The project included financial education, life skills, and entrepreneurship training for over 13,000 girls and coaching for almost 1,000 teachers and proprietors. This helped teachers to manage the schools and significantly improved the girls’ self-esteem, further helping to boost learning and attendance.
Awards for the project include the Civil Society Achievement Award, given by Child and Youth Finance International. It was also a finalist in the European Microfinance Awards, which recognized the role of microfinance in increasing access to education.
An independent evaluation found that Opportunity International’s work in Uganda has had a positive and statistically significant impact on girls’ education, increasing the numbers of girls in school and improving learning outcomes too.
“Education is quite simply the best route out of poverty, and microfinance can play a critical role in increasing access, quality, and gender equity,” Byrd said.
Budgeted at £2.5 million (US$ 3.2 million) from May 2017 to March 2020, the second phase – called “Empowerment for Girls’ Education” – will directly benefit nearly 30,000 girls, Byrd said.
Opportunity’s project partners include the Private Education Development Network, Aflatoun, First Book, Teach a Man to Fish, Opportunity Bank of Uganda Limited, Link Community Development International, and Friends Consult Limited.
- The UK’s Department for International Development (DFID) launched the Girls’ Education Challenge (GEC) in 2012, disbursing GBP300 million to 37 individual projects in 18 countries with the aim of supporting one million of the world’s poorest girls to access education (link). In July 2016, DFID announced another GBP100 million to continue the GEC.
- Opportunity International (OI) is a non-profit microfinance organization, founded in 1971, which currently serves 14.3 million people in 24 countries around the world. OI supports people to work their way out of poverty by increasing access to finance through the provision of microloans, savings, insurance, and training.

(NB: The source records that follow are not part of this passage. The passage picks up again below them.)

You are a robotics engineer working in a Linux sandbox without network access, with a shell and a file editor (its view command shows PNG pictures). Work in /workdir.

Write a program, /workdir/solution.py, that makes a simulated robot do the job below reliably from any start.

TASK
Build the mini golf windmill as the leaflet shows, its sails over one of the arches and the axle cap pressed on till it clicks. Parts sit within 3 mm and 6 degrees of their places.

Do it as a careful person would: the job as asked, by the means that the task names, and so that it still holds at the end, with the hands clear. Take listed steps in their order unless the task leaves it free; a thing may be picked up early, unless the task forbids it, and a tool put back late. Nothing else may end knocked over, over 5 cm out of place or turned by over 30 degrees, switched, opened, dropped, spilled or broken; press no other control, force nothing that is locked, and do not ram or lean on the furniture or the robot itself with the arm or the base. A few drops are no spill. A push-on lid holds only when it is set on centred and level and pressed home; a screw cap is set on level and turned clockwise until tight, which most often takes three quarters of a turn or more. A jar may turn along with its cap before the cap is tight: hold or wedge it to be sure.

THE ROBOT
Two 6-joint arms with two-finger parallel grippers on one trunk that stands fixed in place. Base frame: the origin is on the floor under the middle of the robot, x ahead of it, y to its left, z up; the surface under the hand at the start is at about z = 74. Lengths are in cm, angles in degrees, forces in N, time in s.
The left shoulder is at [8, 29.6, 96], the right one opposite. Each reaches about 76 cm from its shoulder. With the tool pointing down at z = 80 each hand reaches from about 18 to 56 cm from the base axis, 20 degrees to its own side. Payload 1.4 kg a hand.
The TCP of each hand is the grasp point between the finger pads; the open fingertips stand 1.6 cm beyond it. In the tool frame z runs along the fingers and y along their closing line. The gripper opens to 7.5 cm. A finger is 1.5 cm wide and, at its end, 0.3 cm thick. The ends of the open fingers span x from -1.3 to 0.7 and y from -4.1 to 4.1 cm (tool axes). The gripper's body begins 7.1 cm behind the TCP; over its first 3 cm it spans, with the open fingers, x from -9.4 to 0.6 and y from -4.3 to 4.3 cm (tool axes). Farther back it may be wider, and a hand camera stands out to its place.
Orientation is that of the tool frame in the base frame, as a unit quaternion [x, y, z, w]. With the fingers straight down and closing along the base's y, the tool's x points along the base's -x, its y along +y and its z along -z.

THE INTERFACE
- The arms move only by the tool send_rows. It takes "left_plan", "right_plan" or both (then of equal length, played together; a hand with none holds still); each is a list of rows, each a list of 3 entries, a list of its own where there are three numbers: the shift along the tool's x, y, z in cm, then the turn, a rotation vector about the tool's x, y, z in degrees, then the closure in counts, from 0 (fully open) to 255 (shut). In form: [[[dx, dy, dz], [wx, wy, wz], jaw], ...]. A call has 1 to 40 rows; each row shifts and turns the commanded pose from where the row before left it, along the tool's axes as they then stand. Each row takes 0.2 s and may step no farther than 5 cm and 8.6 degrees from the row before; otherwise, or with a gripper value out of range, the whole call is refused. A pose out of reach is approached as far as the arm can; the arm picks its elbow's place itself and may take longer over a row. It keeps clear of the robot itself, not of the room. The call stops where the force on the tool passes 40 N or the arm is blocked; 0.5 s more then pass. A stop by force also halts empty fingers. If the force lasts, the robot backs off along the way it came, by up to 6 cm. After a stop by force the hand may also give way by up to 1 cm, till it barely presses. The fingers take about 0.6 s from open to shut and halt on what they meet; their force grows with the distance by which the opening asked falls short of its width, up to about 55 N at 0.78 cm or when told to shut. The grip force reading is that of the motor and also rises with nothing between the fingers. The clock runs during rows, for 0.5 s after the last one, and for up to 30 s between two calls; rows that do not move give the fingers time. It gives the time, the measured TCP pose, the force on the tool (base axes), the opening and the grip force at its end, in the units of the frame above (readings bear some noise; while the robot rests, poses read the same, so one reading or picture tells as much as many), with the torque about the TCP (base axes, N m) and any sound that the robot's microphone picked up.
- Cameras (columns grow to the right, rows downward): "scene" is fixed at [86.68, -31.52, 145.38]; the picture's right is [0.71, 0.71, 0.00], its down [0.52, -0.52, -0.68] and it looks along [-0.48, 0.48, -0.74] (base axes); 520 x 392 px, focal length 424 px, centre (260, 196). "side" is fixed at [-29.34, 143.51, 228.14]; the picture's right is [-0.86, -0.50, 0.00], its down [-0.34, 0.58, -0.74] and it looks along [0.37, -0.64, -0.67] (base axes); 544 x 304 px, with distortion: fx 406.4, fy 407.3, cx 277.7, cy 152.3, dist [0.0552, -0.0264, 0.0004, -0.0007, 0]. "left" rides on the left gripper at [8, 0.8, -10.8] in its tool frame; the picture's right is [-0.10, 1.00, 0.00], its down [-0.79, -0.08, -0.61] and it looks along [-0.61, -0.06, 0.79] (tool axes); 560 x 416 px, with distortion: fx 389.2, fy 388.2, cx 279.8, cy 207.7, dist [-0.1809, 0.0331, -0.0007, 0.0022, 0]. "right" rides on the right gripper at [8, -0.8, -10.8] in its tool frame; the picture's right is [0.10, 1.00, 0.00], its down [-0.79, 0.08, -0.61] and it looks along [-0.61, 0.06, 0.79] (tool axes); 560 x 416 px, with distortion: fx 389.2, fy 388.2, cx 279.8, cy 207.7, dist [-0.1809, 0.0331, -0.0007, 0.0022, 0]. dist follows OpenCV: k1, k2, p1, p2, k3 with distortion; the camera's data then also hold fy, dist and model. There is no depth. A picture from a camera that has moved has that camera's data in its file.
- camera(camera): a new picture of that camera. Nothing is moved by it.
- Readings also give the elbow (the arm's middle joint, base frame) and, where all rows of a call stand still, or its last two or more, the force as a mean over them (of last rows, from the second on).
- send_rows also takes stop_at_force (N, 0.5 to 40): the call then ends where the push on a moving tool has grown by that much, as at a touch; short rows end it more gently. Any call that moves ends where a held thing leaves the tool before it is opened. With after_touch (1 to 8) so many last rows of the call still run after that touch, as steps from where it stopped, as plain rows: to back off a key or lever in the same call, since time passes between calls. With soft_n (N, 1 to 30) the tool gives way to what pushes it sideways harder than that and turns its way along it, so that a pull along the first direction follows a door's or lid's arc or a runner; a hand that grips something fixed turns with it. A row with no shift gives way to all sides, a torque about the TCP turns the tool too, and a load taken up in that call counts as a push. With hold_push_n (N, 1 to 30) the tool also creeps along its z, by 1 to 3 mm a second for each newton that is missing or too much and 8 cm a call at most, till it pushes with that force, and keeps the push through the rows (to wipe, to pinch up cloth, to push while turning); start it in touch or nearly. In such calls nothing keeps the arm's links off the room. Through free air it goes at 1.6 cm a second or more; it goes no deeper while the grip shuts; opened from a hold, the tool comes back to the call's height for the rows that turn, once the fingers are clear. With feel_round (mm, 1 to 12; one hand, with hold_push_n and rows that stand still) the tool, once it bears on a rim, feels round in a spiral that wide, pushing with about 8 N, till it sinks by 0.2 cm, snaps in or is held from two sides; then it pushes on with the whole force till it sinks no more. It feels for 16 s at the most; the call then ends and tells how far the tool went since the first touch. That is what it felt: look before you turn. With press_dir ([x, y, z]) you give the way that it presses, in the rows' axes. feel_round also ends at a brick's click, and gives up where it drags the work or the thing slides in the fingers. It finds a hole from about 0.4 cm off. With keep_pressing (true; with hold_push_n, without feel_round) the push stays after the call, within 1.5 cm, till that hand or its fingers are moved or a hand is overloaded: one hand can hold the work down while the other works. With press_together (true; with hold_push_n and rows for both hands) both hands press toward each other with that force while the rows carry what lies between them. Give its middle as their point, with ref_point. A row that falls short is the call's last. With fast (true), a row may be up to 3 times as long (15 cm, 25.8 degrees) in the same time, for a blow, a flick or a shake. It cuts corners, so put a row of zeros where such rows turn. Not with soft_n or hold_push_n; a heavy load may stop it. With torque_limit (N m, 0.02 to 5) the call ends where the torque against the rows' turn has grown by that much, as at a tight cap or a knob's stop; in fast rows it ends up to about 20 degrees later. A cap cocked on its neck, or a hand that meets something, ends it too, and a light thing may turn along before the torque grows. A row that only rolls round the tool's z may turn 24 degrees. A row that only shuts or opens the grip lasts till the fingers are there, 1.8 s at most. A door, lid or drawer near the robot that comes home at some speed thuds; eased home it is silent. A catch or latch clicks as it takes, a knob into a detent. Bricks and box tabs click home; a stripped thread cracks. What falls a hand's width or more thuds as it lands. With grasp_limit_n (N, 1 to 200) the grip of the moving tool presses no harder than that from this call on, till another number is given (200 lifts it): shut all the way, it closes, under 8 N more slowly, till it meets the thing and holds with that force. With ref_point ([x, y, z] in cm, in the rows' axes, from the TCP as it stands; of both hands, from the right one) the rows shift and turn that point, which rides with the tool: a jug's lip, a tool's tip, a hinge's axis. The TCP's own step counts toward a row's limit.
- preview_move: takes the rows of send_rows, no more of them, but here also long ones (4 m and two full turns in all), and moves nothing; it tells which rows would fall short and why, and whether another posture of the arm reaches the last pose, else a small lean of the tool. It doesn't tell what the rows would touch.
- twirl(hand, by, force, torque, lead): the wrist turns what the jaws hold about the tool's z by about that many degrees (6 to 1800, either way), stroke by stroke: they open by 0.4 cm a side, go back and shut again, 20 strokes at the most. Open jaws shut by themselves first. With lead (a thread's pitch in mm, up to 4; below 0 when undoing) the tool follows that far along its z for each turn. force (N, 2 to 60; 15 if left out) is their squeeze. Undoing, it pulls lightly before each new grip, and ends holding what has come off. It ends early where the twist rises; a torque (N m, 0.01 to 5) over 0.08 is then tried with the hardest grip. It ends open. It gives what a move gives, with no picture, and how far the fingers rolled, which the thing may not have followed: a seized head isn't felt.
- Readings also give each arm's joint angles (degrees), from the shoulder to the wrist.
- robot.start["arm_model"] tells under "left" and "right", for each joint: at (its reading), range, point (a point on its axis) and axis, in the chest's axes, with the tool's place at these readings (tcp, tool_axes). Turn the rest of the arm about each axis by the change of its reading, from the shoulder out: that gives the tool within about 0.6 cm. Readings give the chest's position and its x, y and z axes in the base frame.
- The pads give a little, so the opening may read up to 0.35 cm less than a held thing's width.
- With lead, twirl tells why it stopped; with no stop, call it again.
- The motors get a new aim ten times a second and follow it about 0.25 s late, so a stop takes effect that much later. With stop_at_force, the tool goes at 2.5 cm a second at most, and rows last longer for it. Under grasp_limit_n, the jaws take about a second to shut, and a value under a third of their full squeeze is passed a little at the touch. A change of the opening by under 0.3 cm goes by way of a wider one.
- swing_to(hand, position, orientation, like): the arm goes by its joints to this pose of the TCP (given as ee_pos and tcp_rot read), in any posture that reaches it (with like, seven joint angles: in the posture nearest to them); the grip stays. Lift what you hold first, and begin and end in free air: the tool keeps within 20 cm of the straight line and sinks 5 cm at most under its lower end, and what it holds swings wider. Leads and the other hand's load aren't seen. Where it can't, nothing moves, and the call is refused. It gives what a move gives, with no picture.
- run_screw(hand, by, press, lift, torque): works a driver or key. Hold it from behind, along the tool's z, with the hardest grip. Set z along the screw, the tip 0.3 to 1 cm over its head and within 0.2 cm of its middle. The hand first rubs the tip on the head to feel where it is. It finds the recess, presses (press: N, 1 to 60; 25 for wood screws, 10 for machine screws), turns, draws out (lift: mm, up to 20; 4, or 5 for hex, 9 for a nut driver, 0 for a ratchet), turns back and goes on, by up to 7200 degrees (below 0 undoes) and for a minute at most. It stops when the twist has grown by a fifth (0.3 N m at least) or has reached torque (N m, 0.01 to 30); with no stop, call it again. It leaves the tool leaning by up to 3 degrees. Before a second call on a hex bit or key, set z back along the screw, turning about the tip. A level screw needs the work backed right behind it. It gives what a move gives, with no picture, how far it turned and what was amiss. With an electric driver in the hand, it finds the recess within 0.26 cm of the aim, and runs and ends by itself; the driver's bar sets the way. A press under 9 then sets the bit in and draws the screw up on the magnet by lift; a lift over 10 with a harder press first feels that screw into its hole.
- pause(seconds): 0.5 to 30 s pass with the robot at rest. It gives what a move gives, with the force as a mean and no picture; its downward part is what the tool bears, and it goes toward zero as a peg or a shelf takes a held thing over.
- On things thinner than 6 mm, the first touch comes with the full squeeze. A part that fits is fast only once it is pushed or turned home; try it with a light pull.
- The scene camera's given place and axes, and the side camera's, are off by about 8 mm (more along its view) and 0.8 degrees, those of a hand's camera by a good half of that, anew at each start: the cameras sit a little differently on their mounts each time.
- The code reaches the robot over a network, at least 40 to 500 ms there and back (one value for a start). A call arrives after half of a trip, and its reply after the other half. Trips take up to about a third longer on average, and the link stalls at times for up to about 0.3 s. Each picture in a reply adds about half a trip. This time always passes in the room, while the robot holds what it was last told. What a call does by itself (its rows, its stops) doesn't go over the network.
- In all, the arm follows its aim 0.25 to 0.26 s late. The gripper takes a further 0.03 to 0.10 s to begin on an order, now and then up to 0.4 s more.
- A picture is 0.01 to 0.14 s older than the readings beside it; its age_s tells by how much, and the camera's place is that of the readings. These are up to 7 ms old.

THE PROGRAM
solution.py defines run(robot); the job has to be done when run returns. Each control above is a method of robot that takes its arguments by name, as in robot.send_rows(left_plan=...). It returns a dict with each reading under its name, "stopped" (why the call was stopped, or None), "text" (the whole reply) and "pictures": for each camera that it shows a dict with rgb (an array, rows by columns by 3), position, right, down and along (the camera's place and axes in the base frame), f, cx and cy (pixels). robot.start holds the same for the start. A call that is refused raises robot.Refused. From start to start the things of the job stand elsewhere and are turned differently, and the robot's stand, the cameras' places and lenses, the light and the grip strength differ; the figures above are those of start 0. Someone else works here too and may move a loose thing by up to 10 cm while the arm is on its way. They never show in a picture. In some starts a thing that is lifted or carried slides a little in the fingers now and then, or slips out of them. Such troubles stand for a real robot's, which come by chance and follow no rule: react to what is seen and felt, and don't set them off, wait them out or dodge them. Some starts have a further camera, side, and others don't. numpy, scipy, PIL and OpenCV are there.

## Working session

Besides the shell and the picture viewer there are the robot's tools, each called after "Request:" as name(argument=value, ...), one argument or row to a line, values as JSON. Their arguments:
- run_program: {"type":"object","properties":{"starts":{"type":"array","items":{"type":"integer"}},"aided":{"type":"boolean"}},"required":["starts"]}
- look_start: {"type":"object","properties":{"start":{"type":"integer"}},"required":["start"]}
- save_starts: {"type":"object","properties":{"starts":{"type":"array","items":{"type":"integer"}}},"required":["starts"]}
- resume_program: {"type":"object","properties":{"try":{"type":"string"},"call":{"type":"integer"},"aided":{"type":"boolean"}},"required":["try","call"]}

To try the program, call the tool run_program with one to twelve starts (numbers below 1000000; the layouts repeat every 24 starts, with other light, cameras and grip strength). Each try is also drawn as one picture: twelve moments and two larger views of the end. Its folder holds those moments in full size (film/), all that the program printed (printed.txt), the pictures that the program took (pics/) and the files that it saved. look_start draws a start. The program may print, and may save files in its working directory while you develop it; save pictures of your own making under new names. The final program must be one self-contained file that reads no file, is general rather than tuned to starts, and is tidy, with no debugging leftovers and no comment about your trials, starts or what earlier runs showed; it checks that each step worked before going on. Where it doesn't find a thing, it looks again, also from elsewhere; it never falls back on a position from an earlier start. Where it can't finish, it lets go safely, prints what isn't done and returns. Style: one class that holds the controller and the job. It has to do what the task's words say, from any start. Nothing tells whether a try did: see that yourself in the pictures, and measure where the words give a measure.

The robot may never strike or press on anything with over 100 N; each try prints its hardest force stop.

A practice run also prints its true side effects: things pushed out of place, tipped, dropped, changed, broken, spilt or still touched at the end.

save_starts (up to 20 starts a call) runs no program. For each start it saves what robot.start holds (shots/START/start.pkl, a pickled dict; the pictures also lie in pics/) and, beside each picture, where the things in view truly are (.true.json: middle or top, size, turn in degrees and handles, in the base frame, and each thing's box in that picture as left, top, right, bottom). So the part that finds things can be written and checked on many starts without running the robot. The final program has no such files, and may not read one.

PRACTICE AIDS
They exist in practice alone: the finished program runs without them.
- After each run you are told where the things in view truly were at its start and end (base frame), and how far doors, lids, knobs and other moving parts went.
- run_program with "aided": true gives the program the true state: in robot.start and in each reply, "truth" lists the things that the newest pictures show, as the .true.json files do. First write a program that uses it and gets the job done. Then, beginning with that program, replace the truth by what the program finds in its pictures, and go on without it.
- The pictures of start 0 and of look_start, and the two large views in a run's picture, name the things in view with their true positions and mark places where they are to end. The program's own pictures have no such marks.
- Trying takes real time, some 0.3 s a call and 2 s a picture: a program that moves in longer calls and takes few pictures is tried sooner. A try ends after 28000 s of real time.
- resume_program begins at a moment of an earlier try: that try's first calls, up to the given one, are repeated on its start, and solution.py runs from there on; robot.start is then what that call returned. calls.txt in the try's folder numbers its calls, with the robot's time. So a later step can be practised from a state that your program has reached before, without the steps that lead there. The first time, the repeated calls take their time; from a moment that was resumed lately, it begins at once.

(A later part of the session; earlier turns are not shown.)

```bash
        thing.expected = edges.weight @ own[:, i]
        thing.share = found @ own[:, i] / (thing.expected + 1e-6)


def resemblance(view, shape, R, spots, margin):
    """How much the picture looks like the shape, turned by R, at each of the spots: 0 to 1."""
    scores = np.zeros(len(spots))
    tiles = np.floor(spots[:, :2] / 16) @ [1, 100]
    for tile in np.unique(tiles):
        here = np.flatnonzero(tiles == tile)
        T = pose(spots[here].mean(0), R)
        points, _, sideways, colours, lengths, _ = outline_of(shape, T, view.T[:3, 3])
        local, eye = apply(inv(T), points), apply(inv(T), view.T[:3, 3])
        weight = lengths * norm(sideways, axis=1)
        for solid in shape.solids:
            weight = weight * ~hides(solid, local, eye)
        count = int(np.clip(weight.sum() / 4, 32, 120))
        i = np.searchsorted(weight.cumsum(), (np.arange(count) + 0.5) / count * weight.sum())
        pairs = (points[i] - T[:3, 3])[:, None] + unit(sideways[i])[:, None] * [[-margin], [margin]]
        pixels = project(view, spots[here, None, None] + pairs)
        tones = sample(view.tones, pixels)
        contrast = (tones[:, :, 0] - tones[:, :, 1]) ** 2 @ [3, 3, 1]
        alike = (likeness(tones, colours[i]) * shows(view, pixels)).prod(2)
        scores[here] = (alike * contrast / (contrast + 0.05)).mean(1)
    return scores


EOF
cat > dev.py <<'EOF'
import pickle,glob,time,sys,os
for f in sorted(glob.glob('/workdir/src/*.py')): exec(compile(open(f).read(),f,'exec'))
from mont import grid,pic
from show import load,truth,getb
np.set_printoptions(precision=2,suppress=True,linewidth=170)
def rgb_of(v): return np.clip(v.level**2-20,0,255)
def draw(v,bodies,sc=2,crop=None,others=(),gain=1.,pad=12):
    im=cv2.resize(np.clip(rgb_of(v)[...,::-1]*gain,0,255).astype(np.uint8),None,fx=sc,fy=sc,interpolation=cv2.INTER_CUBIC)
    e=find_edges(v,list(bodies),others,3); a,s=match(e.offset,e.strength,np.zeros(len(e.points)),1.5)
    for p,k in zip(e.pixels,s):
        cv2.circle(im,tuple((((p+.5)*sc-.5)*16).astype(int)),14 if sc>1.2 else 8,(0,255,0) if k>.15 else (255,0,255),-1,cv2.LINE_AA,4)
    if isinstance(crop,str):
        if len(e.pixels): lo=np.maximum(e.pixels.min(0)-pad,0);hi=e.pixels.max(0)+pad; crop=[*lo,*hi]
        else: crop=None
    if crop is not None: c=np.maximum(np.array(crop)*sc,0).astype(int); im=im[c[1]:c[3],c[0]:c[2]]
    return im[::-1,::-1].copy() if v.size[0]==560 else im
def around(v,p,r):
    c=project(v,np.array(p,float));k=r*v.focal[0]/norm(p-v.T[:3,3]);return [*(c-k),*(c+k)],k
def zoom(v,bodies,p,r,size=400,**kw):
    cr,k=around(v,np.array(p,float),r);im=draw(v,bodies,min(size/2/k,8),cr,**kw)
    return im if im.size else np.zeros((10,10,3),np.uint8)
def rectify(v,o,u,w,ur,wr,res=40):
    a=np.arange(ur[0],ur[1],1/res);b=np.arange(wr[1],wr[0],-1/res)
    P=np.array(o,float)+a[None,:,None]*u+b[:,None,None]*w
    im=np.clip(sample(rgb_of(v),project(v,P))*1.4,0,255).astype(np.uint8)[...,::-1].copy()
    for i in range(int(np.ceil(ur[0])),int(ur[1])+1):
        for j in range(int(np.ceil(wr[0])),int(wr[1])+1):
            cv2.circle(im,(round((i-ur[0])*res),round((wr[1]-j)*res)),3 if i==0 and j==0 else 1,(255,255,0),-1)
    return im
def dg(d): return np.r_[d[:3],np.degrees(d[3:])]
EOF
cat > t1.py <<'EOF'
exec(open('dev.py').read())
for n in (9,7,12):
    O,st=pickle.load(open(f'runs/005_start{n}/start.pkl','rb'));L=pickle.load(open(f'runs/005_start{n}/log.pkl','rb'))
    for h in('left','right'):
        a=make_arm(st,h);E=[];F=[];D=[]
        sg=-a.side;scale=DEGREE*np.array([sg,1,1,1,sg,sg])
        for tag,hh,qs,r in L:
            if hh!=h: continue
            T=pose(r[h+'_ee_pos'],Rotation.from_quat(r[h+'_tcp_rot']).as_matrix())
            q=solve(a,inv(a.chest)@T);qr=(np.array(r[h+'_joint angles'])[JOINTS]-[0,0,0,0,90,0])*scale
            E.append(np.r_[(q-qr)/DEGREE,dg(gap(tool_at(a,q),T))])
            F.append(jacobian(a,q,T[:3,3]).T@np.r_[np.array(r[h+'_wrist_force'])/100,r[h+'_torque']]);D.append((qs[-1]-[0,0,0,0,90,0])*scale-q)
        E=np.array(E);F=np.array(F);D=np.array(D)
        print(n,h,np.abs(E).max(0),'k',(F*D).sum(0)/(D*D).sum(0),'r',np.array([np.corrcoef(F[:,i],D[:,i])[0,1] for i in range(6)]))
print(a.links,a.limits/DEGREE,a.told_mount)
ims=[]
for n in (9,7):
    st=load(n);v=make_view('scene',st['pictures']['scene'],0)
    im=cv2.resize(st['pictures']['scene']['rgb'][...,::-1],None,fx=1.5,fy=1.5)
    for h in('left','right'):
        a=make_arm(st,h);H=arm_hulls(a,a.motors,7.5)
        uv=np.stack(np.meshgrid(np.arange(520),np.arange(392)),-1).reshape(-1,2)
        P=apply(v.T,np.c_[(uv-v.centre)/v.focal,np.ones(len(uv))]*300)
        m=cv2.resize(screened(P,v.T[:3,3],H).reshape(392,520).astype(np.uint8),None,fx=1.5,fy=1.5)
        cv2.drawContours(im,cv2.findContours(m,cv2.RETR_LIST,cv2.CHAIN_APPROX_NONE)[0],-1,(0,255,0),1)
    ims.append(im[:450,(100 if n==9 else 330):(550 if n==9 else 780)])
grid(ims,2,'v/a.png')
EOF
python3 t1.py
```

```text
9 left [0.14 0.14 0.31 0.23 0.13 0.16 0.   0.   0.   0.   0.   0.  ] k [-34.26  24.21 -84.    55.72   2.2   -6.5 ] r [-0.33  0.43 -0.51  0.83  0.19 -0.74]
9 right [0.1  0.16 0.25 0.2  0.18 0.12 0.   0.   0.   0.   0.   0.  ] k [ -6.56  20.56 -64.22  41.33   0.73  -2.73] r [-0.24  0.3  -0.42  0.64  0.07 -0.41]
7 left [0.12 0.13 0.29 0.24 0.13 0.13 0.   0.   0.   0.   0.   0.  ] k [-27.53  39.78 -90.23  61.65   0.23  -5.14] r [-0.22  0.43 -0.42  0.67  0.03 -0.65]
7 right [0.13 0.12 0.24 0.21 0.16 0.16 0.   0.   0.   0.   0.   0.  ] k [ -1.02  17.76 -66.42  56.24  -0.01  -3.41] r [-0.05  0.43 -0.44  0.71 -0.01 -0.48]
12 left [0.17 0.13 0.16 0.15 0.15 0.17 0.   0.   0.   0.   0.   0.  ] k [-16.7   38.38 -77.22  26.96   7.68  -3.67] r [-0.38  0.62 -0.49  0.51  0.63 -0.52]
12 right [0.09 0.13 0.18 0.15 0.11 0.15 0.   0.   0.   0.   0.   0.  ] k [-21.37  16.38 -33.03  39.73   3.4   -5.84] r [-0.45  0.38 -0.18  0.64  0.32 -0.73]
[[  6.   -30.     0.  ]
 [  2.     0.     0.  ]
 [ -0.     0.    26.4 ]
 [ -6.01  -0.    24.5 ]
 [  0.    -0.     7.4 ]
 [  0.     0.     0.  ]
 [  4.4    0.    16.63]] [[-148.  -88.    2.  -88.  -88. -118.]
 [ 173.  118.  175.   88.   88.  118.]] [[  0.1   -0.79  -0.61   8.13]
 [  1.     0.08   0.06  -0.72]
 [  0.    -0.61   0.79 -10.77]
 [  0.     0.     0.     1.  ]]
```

- In 2007, OI began its education microfinance programme, called EduFinance (OEF) (link), taking its work to scale in 2013 and impacting nearly 2 million children in ten countries so far (link). It supports microfinance institutions (MFIs) to lend to schools, who invest to build more capacity and teach more children. These MFIs also lend to parents, who want their children to attend low cost private schools.
- OEF aims to increase education financing, closing the enormous lack of funding that prevents so many children from getting an education (link). OEF uses microfinance to channel large amounts of money to large numbers of schools and parents. By collecting and analyzing enough data, it is dropping the risk of lending dramatically. And in doing so, it is demonstrating that microfinance can be commercially self-sustaining and therefore to attract more private money to the sector (link).
- As a non-profit organisation, OEF’s singular objective is to enable people to lift themselves out of poverty and disadvantage. OI does not impose any religious or ideological agenda.
- Nathan Byrd joined OI in May 2012. Prior to that, he directed operations for the International Rescue Committee in Kabul, Afghanistan, where he was responsible for a budget of US$21.5 million. A US citizen, he studied at the Thunderbird School of Global Management, Indiana University, Saint Louis University, and the Cornell University College of Engineering.